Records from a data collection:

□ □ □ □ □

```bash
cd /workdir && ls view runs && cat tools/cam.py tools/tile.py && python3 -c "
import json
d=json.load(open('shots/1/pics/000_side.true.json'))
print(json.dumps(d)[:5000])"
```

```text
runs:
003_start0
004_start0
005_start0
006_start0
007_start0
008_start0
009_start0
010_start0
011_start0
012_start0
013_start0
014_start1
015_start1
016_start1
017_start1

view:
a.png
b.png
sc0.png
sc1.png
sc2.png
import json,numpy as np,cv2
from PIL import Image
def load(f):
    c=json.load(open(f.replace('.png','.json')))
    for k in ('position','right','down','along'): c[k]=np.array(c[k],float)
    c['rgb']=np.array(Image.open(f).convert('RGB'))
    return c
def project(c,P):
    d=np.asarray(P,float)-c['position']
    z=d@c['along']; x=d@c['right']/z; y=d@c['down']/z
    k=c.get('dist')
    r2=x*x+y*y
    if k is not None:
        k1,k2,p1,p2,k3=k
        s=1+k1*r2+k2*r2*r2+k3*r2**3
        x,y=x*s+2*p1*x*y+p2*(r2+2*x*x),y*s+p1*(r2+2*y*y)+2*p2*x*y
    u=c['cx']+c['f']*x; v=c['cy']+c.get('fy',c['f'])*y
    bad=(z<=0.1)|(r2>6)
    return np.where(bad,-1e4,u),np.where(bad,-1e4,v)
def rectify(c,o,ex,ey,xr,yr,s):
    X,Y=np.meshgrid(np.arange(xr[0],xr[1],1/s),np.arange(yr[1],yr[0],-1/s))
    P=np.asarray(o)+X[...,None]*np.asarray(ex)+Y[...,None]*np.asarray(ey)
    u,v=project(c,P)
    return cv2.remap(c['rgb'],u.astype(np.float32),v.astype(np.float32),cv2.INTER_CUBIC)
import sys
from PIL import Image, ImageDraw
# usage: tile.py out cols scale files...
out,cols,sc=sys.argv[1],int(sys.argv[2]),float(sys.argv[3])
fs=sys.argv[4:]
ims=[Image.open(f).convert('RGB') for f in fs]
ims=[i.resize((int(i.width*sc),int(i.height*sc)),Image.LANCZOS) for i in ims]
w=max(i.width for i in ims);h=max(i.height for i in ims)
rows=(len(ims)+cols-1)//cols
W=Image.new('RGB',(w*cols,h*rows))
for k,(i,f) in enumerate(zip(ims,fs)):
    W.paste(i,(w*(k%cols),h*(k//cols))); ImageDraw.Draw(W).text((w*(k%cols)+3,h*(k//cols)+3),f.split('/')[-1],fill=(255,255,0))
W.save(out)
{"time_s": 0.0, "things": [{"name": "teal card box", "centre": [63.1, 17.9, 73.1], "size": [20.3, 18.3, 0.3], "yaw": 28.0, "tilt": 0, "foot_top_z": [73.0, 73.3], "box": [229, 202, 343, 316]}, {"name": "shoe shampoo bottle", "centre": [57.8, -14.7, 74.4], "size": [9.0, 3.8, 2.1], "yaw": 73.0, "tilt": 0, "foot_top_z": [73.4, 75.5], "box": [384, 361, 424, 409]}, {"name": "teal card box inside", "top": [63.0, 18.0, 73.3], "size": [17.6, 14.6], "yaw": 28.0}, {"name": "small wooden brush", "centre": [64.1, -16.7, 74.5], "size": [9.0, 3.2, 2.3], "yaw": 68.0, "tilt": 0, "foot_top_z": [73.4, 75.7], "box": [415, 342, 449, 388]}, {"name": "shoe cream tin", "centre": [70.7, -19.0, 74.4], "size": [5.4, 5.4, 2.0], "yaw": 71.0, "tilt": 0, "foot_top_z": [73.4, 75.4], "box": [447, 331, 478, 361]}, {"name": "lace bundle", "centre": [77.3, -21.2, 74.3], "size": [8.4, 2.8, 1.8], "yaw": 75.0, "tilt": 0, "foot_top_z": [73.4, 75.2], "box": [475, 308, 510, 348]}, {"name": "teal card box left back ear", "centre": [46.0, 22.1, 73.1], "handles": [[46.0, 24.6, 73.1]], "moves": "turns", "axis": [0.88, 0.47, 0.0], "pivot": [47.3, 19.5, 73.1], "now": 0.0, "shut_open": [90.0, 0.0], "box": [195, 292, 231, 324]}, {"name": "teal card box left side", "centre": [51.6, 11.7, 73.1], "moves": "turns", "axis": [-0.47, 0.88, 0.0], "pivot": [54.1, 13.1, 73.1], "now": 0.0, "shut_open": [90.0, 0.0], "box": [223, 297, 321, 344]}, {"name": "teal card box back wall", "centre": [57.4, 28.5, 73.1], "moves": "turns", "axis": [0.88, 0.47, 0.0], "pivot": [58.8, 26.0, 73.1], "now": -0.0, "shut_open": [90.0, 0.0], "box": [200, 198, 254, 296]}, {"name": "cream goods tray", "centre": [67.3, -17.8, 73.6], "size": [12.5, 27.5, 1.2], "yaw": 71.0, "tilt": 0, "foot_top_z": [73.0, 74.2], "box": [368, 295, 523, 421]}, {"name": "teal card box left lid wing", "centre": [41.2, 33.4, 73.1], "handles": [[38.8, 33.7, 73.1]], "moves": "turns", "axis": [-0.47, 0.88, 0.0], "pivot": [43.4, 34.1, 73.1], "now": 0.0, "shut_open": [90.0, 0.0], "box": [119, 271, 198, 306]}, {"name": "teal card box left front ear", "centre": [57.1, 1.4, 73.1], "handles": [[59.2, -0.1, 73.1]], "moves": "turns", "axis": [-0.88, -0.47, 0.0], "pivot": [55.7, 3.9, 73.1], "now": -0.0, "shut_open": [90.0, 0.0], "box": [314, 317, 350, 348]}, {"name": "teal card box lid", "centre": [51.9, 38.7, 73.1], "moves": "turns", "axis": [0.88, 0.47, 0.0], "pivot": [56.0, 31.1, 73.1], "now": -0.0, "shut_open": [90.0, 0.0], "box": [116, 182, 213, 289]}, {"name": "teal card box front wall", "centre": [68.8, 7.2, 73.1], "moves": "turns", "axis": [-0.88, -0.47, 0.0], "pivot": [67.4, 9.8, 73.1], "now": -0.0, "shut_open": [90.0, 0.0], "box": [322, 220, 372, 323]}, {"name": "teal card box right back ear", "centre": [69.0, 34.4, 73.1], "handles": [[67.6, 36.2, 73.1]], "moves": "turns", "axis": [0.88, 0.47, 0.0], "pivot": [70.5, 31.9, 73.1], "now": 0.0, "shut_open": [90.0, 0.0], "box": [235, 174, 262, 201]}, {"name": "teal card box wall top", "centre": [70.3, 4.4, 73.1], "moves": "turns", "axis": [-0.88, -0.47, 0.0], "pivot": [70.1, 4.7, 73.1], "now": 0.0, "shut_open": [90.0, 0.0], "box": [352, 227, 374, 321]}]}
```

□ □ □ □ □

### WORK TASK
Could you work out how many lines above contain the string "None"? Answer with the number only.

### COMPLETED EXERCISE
2